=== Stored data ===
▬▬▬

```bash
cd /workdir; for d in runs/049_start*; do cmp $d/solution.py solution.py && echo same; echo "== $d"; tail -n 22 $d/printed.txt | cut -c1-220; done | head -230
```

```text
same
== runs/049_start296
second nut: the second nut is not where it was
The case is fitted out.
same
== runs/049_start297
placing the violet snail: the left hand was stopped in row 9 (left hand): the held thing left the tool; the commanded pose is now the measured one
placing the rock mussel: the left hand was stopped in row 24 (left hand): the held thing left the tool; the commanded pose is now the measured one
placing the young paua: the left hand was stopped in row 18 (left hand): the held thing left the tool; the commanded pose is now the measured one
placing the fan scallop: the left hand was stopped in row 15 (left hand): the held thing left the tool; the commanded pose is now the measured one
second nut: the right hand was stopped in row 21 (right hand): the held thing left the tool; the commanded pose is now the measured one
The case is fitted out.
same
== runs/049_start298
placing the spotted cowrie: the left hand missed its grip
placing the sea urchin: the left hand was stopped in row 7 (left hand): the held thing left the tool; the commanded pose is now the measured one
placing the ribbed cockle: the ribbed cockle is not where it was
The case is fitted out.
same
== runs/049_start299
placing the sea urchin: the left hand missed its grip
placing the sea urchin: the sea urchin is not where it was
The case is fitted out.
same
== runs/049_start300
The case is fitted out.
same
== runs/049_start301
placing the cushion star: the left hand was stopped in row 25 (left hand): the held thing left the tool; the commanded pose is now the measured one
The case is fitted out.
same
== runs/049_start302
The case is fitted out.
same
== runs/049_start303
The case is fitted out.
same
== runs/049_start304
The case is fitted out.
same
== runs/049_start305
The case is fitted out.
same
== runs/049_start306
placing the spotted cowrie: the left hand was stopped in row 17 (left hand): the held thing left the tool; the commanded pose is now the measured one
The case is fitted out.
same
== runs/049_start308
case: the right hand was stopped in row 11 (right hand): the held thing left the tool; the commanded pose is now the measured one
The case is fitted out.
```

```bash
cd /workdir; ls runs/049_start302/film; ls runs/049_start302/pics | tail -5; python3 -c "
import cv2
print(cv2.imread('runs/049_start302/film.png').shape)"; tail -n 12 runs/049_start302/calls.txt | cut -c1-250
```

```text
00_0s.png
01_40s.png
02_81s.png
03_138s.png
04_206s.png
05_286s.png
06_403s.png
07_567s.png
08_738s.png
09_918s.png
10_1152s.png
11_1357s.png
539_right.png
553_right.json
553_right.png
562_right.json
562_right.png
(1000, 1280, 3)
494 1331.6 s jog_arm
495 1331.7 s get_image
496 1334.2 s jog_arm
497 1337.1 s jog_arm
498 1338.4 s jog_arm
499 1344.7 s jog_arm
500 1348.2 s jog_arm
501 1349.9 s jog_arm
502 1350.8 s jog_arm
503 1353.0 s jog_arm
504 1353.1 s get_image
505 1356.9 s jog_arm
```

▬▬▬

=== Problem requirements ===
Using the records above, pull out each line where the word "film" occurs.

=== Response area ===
cd /workdir; ls runs/049_start302/film; ls runs/049_start302/pics | tail -5; python3 -c "
print(cv2.imread('runs/049_start302/film.png').shape)"; tail -n 12 runs/049_start302/calls.txt | cut -c1-250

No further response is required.